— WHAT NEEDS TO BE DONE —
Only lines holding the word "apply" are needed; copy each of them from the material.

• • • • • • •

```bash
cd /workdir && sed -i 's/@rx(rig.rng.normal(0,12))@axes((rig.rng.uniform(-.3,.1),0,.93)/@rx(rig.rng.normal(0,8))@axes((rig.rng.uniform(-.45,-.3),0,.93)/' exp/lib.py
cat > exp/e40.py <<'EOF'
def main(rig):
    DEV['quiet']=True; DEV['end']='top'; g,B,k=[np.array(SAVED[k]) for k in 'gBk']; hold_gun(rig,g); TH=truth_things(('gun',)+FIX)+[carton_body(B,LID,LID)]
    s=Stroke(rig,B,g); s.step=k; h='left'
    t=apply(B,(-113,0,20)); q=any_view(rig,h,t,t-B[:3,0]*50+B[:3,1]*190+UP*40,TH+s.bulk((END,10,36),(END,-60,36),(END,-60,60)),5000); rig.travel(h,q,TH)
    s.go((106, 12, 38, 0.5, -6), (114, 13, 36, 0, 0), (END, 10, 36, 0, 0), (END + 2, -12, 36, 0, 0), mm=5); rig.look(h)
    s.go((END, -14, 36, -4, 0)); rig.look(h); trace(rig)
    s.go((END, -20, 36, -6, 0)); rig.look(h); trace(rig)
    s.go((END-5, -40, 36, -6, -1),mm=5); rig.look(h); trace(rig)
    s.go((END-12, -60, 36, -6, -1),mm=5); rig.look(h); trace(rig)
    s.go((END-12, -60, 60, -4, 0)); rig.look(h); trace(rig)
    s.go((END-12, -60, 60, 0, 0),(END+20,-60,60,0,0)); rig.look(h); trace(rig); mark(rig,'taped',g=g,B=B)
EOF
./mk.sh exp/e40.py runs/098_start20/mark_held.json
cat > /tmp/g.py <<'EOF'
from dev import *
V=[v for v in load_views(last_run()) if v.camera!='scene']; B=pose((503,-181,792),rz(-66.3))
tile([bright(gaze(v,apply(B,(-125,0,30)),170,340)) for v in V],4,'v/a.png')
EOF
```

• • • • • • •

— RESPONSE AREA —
    t=apply(B,(-113,0,20)); q=any_view(rig,h,t,t-B[:3,0]*50+B[:3,1]*190+UP*40,TH+s.bulk((END,10,36),(END,-60,36),(END,-60,60)),5000); rig.travel(h,q,TH)
tile([bright(gaze(v,apply(B,(-125,0,30)),170,340)) for v in V],4,'v/a.png')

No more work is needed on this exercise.